Orthonormal Basis in Minkowski Space

TL;DR

This paper explores the structure of orthonormal bases in Minkowski space within Finsler geometry, analyzing transformations and group actions to understand reference frames in such spaces.

Contribution

It defines orthonormal bases in Minkowski space, examines their transformation properties, and introduces the concepts of motions and quasimotions, contributing to the geometric understanding of Finsler spaces.

Findings

Set of motions forms a not complete group SO(V)

Passive transformations generate a passive representation of SO(V)

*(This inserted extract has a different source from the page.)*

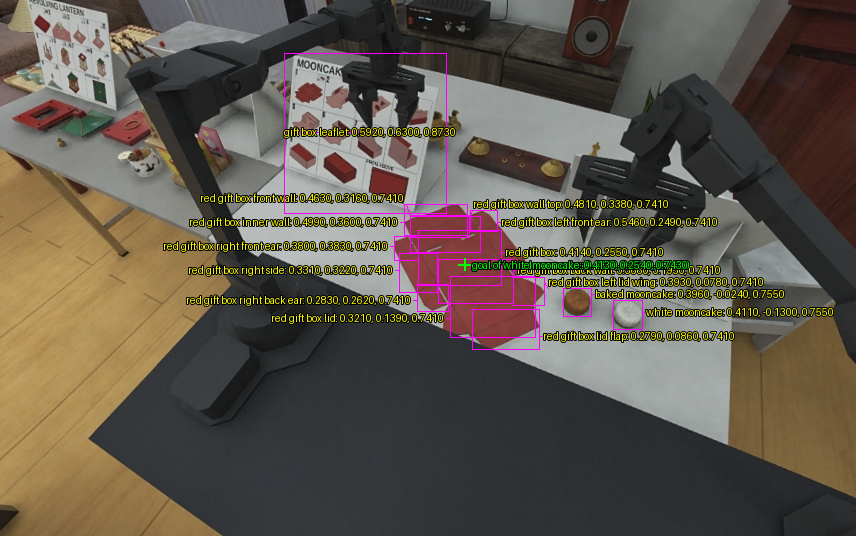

Active and passive representations are single transitive

Abstract

Finsler space is differentiable manifold for which Minkowski space is the fiber of the tangent bundle. To understand structure of the reference frame in Finsler space, we need to understand the structure of orthonormal basis in Minkowski space. In this paper, we considered the definition of orthonormal basis in Minkowski space, the structure of metric tensor relative to orthonormal basis, procedure of orthogonalization. Linear transformation of Minkowski space mapping at least one orthonormal basis into orthonormal basis is called motion. The set of motions of Minkowski space V generates not complete group SO(V) which acts single transitive on the basis manifold. Passive transformation of Minkowski space mapping at least one orthonormal basis into orthonormal basis is called quasimotion of Minkowski space. The set of passive transformations of Minkowski space generates passive representation of not complete group SO(V) on basis manifold. Since twin representations (active and passive) of not complete group SO(V) on basis manifold are single transitive, then we may consider definition of geometric object.